Home > Other > Wexford 18 - Harm Done > Page 37
Wexford 18 - Harm Done Page 37

by Ruth Rendell


  Linda Meeks put her head around the door. “I heard you shouting, Carly. You all right?”

  “Of course I’m all right. I just got a bit aerated.”

  “Leave us for a while longer, Mrs. Meeks, will you?”

  She retreated without argument, and as the door closed, Wexford changed tack completely and asked Meeks in an abrupt tone where he had been on the previous Tuesday at eight in the morning.

  Meeks looked astonished but he apparently failed to make the connection. “Out with my dog. I’m always out with my dog at eight in the morning.”

  “I don’t see any dog.”

  “He’s in the kitchen with Linda.”

  Wexford asked if Meeks had a car and then if anyone saw him while he was out, got a “No” to the first and an “I don’t know” to the second, qualified by “I go out at half-seven and there’s not many about then. Folks round here may have seen me. I go in York Park or out in the fields and there’s no one there so early.” Either he was acting or the purpose of these inquiries hit him, rather late in the day. “He’s dead, isn’t he? That Stephen Devenish? He was murdered.” More light dawned, an unpleasantly searching light. “You think I done that? I murdered him?”

  “We don’t think anything, Mr Meeks,” Karen said. “We’d just like to eliminate you from our inquiries. You threatened Mr. Devenish, didn’t you? You made threatening phone calls and wrote threatening letters and went along to Seaward Air and threatened him.”

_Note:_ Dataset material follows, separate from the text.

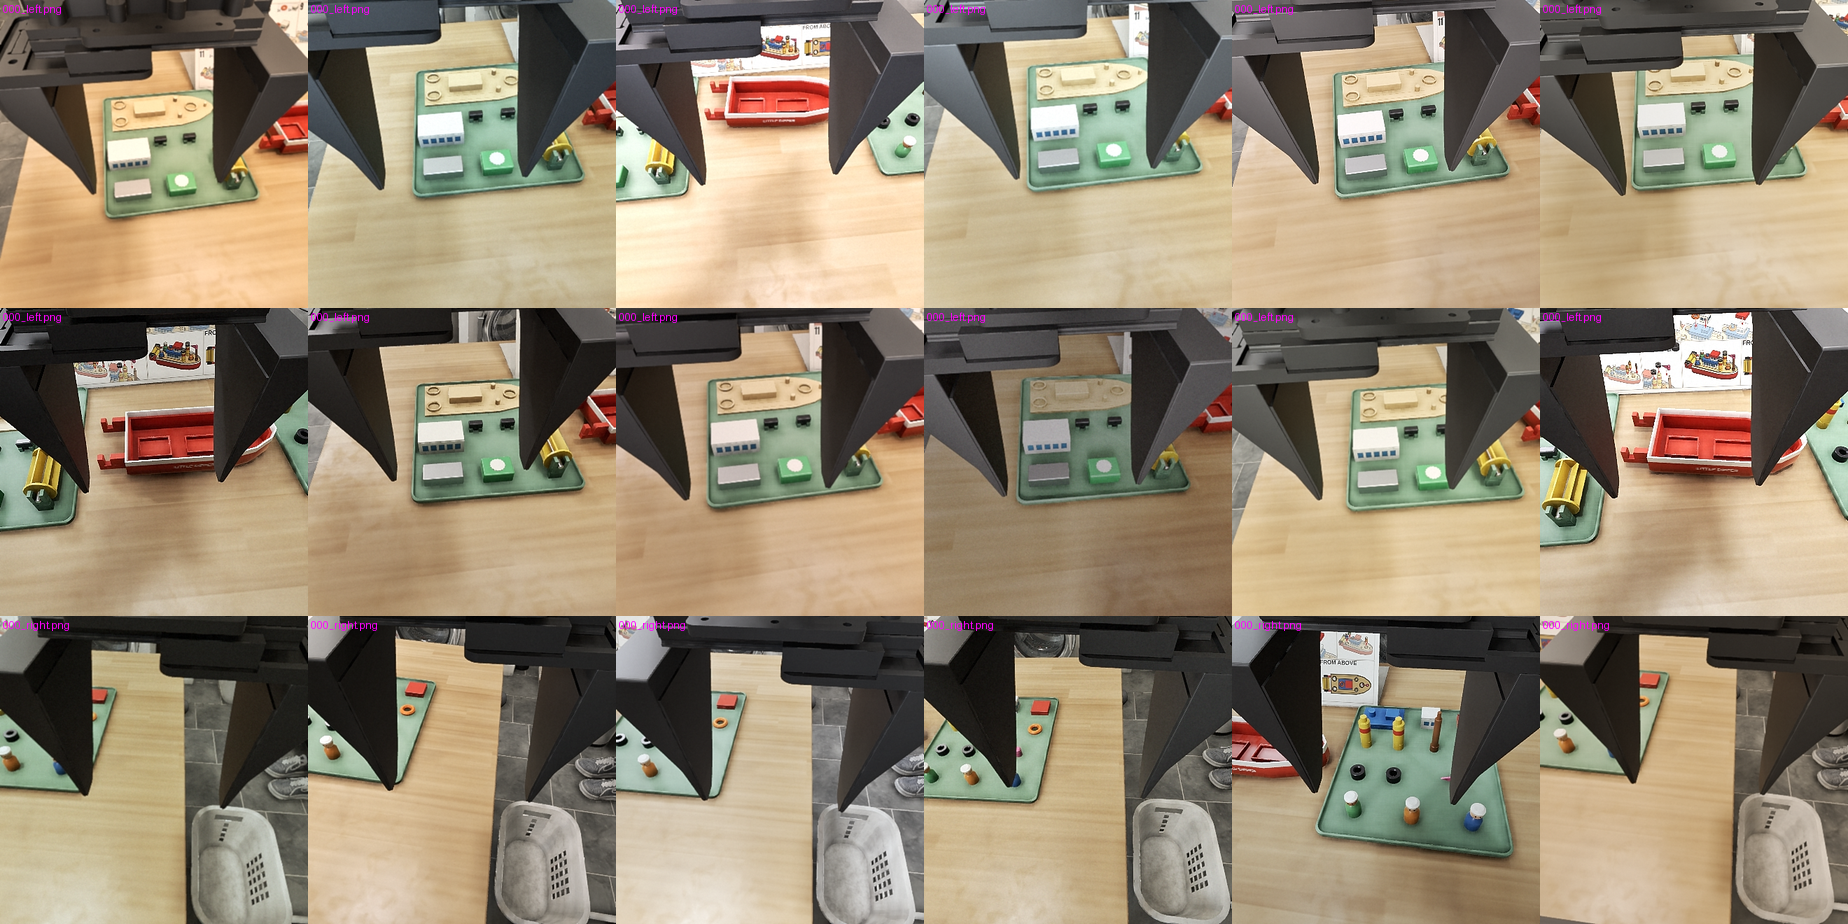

  Carl Meeks was shaking his head. “I never wrote no letters.” He seemed to be making up his mind to come out with a confession, he even closed his eyes briefly, screwed up his face, said in a rush, “I’m not much at writing and reading, never seemed to get the hang of it, I reckon it’s not up my street.” He brightened a little. “The wife can write and read.”

  “I think we’ll have Mrs. Meeks in now,” said Wexford.

  “And bring Buster with you,” Carl Meeks called out.

  Linda had changed out of leggings and T-shirt into an all-enveloping check dress like a tablecloth with sleeves. For their benefit? Or because she was going out? But it wasn’t her appearance that made the impact. She was pulled into the room, as a bowfront carriage might be pulled with a frisky horse in harness, by the biggest dog Wexford had ever seen. It seemed to be a Great Dane, of a slate blue color, and it slipped its lead, making straight for Carl, placing its paws on his shoulders and licking his face with a huge, slimy, dark blue tongue.

  “Down, boy, down! Get off me! That’s enough now. Get down!”

  “I think I’ve seen enough,” said Wexford dryly, “to know you genuinely do possess a dog. Perhaps you’d remove Buster to the kitchen, Mrs. Meeks. Thank you.” He waited until she came back, panting from her exertions, and said nothing until she was sitting down, catching her breath. “You didn’t much like Stephen Devenish, did you, Mrs. Meeks?”

  “I didn’t mind him,” she gasped. It took her a few moments to be able to speak Then she said, “I didn’t know him - well, only by sight. It wasn’t just him. It was all of them Seaward people.” Once started, she was voluble. “That driver was drunk, they found I don’t know how many pints of whatever in his blood, and it was those Seaward people told Jimmy to go to them, they said to him what’s his name was a good driver, they recommended him, and what did he know? He just did what they said and it killed him, they killed him. You said, did I like Stephen Devenish, and I say, what d’you expect when someone throws your husband down the stairs?”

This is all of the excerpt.